Numbers game: Quantifying concentration risk
By looking at a wide range of measures and quantifying these appropriately, investors can better manage and understand concentration risk within their portfolios. We have developed a tool to score the diversification of a portfolio, enabling us to quantify diversification for each factor and get a holistic view on the impact of a transaction on fund-level diversification.
Figure 5 shows the concentration risk score before and after a proposed acquisition. The transaction increases the allocation to the largest market, yet improves portfolio-level diversification, reducing concentration risk as a result of the diversification benefits across other factors.
Figure 5: Quantification of concentration risk across various risk factors and aggregate portfolio score (higher concentration risk implies less diversified)

Beyond geography and sectors: A new path to diversification
The real estate industry tends to have too narrow a focus on sector and geography, with similar categorisations used in portfolio management. However, these factors account for little of the difference in performance between properties, often leading to inefficient and ineffective portfolio construction.

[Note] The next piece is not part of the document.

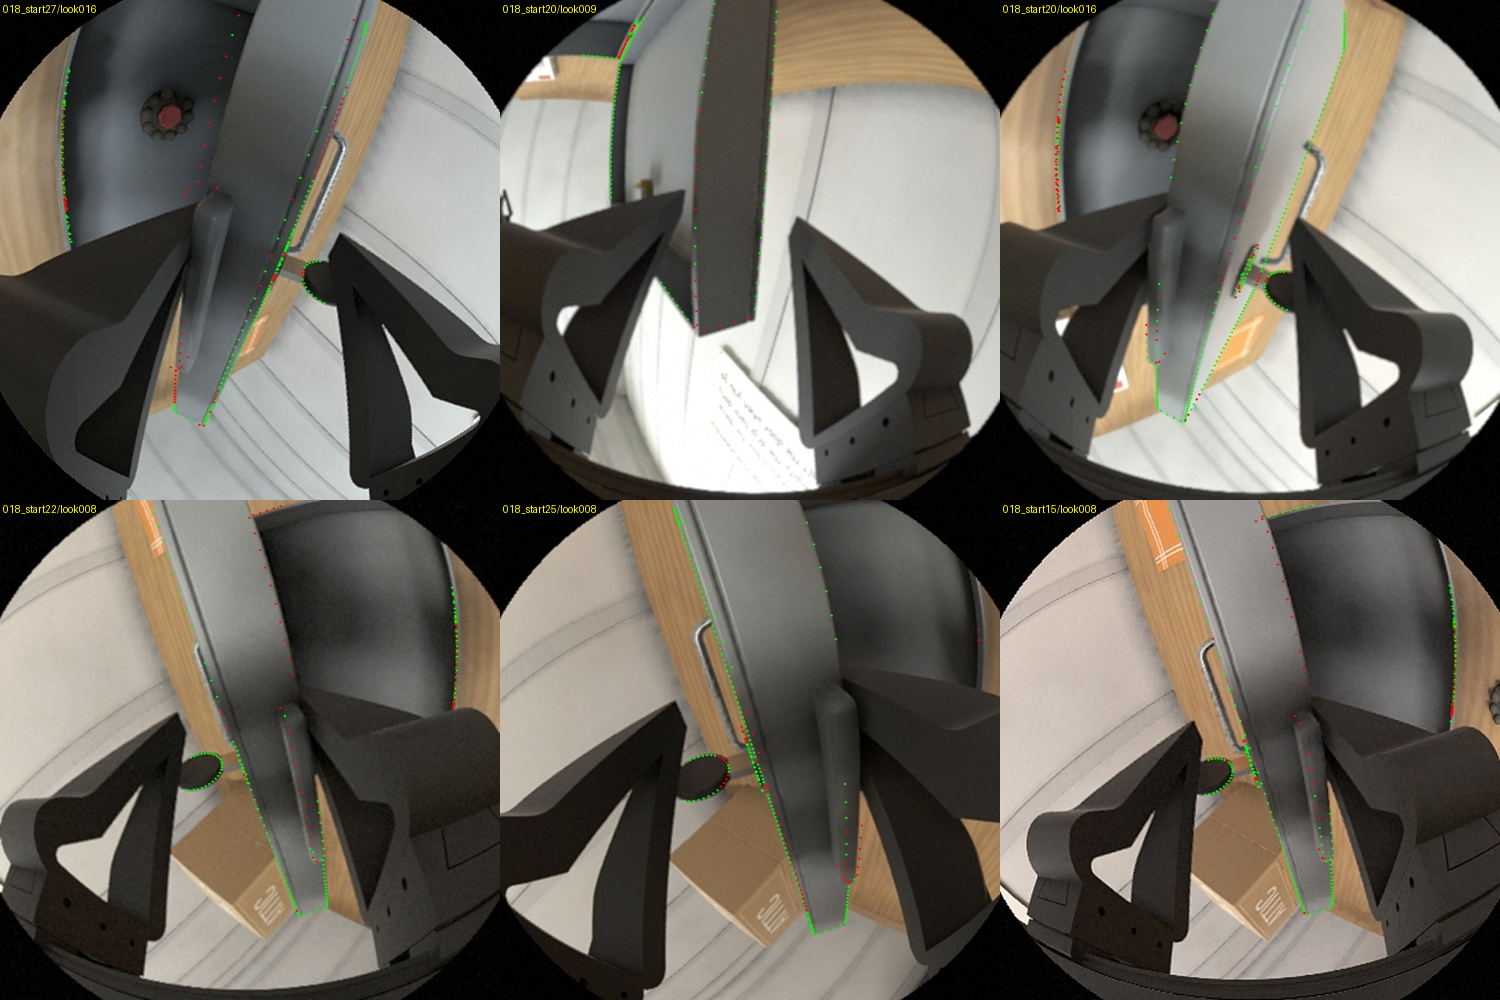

Concentrating on the factors that truly drive real estate differentiation improves the potential for alpha generation
By looking through a simple geographical lens, investors may quickly find their resources are spread too thinly, inhibiting their ability to develop local market expertise and generate outperformance. Instead, concentrating on the factors that truly drive real estate differentiation – like lease length, asset quality and tenant industry – improves the potential for alpha generation while maintaining portfolio diversification.